Near the river the division formed a hedgehog for the night, hard by the northern edge of the city. Right in the middle of the hedgehog were divisional headquarters. Wireless-sets hummed; runners came and went. All through the night work continued: positions were being built, mines laid, tanks and equipment serviced, refuelled, and restocked with ammunition for the next day's righting, for the battle for the industrial suburbs of Stalingrad North.
The men of 16th Panzer Division were confident of victory and proud of the day's successes; no one as yet suspected that these suburbs and their industrial enterprises would never be entirely conquered. No one suspected that just there, where the first shot had been fired in the battle of Stalingrad, the last one would be fired also.
The division no longer had any contact with the units following behind; the regiments of 3rd and 60th Motorized Infantry Divisions had not yet come up. That was hardly surprising, since Hübe's armoured thrust to the Volga had covered over 40 miles in a single day. The objective—the Volga— had been reached; all communications across the 40-mile-wide neck of land between Don and Volga had been cut. The Soviets had clearly been taken entirely by surprise by these developments. The division's positions came only under random artillery fire during the night. Maybe Stalingrad would fall the next day, dropping into Hübe's lap like a ripe plum.

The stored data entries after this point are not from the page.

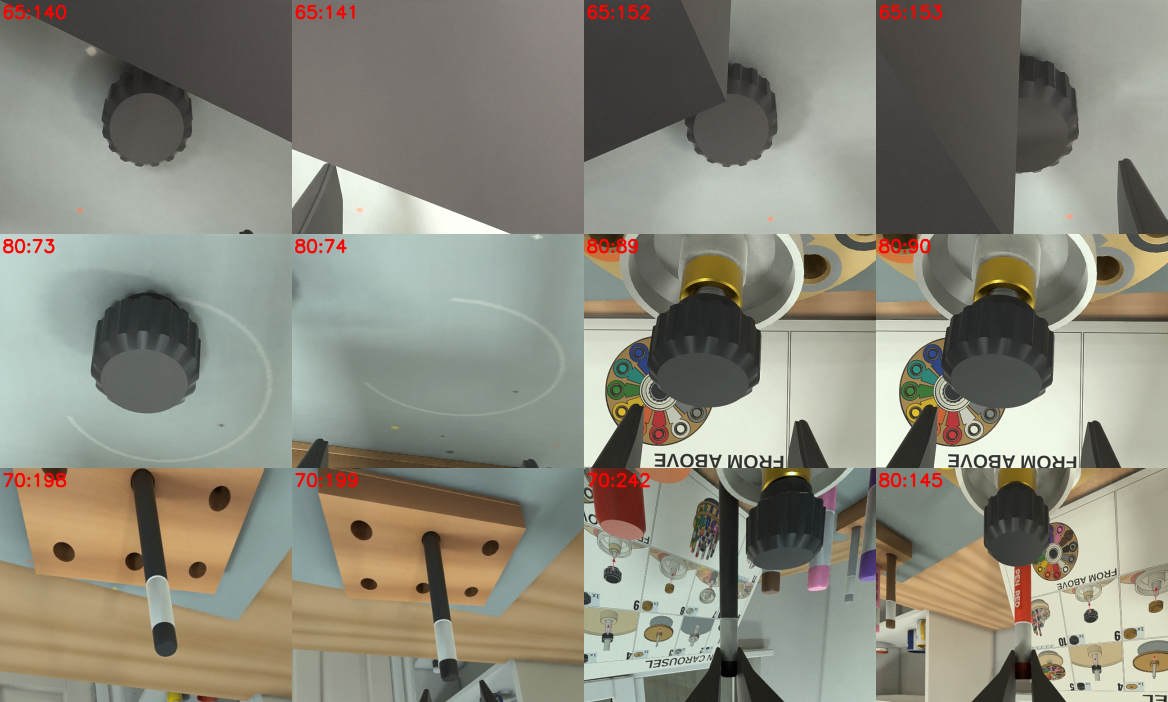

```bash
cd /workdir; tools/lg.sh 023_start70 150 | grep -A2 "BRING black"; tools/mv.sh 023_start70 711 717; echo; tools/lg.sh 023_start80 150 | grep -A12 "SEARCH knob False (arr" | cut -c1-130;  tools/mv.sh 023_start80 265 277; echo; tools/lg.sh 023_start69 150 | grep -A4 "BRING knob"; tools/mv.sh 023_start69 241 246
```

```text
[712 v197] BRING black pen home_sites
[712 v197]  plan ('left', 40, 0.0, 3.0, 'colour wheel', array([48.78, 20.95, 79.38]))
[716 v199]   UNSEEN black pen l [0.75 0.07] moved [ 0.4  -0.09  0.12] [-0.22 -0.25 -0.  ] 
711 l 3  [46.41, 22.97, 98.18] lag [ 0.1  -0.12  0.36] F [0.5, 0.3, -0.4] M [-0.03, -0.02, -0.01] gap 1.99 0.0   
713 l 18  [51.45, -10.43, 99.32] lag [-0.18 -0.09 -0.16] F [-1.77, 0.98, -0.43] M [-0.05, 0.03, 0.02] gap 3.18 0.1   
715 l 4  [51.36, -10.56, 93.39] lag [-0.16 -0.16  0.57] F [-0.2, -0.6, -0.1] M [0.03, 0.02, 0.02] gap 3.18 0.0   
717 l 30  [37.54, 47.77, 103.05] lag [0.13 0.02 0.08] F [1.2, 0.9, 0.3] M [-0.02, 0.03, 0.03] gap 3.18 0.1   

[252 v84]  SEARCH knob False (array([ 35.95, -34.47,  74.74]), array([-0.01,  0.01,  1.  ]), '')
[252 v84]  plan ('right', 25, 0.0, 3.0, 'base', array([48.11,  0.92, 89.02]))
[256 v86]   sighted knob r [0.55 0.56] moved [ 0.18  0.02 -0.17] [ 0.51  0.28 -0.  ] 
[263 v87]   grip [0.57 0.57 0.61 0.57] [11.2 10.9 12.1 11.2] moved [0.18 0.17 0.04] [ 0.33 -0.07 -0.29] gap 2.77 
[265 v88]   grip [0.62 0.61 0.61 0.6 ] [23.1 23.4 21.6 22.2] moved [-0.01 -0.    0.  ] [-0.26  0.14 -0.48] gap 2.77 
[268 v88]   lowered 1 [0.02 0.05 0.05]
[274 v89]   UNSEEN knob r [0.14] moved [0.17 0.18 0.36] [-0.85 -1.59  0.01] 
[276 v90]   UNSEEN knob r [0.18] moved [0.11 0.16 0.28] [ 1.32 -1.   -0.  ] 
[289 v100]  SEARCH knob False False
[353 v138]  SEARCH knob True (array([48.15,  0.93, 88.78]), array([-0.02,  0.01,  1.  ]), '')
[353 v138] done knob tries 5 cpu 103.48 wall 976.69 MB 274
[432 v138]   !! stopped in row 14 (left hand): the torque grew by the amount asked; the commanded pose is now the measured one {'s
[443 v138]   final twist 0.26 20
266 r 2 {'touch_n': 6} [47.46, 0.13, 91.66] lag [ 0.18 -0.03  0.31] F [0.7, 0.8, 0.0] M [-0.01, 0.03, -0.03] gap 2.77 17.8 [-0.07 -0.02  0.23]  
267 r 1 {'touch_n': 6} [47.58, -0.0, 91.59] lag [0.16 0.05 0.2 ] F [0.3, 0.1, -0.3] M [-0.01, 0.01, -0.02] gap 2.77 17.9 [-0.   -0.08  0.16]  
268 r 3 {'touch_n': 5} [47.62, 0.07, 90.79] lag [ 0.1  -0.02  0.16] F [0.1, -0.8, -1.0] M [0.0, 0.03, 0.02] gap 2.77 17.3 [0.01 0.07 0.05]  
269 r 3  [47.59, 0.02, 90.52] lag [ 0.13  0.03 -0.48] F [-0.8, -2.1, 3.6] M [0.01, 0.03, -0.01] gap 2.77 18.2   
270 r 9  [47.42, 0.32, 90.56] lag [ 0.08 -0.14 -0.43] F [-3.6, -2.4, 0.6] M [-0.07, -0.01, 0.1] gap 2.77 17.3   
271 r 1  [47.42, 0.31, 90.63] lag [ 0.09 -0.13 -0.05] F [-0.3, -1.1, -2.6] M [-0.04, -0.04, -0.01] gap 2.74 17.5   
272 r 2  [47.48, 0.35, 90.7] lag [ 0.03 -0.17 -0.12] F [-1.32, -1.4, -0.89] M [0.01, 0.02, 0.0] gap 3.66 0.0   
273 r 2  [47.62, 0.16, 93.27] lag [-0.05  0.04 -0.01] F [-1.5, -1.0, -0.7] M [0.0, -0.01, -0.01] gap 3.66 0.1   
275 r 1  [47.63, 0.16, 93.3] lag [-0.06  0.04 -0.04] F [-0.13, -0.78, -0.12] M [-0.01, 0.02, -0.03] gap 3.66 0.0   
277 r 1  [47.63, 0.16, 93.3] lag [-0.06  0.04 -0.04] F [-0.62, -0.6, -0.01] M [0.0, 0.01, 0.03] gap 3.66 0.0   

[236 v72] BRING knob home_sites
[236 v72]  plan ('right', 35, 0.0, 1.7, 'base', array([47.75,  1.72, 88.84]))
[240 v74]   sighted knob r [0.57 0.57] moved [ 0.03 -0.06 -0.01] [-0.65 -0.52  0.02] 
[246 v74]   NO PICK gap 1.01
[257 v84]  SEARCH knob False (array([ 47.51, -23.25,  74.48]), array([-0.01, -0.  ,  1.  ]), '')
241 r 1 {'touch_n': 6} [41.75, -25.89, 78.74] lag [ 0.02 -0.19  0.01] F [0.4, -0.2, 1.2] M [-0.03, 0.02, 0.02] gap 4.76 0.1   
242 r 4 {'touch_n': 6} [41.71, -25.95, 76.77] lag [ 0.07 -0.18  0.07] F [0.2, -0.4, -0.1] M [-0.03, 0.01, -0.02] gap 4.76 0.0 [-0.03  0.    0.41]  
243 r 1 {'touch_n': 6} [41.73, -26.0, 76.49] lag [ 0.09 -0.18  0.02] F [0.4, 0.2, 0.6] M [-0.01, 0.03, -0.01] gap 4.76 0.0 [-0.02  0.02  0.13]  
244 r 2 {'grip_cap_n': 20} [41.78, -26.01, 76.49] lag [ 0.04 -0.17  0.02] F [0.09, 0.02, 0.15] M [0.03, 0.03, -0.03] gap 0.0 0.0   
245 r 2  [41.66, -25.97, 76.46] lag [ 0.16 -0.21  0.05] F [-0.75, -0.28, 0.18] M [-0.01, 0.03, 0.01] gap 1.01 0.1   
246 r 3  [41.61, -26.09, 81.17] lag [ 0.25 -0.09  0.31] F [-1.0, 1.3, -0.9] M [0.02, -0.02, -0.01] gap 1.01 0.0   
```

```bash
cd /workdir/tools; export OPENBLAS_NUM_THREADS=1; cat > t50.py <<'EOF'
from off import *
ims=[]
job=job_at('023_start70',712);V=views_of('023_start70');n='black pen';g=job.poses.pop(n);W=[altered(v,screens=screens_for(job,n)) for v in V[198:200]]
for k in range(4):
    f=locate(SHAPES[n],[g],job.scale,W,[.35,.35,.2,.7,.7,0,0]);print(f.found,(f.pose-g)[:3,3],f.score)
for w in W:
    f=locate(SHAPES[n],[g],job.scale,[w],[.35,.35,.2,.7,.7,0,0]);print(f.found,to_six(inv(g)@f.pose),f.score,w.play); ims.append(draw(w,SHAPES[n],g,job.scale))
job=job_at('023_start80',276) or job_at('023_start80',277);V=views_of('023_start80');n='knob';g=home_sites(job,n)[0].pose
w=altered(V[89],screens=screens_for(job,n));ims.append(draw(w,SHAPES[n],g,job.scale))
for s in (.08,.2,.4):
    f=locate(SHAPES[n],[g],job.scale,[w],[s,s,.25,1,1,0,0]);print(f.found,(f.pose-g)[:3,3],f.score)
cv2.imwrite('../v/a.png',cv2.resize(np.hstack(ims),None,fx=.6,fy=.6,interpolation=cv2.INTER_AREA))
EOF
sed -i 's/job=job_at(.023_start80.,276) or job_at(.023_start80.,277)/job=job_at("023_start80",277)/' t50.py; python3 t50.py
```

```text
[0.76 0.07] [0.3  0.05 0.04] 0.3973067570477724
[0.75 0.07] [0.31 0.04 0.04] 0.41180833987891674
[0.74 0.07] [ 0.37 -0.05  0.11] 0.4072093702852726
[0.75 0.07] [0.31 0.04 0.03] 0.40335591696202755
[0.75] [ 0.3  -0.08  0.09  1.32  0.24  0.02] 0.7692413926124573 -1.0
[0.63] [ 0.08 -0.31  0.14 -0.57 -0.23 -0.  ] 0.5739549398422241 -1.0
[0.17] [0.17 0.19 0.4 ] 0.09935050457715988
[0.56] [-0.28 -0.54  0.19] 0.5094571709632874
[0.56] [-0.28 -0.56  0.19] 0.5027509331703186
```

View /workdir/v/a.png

The Tartar Ditch-T-34s straight off the assembly line-Counterattack by the Soviet 35th
Division—Seydlitz's
Corps moves up-Insuperable Beketovka—Bold manœuvre by Hoth-Stalingrad's defences are torn open.
ON 24th August, at 0440 hours, the Combat Group Krumpen launched its attack against Spartakovka, Stalingrad's most northerly industrial suburb, with tanks, grenadiers, artillery, engineers, and mortars, preceded by Stukas.
But the enemy they encountered was neither confused nor irresolute. On the contrary: the tanks and grenadiers were met by a tremendous fireworks. The suburb was heavily fortified, and every building barricaded. A dominating hill, known to the troops as "the big mushroom," was studded with pillboxes, machine-gun nests, and mortar emplacements. Rifle battalions and workers' militia from the Stalingrad factories, as well as units of the Soviet Sixty-second Army, were manning the defences. The Soviet defenders fought stubbornly for every inch of ground. The order which pinned them to their positions had said clearly: "Not a step back!"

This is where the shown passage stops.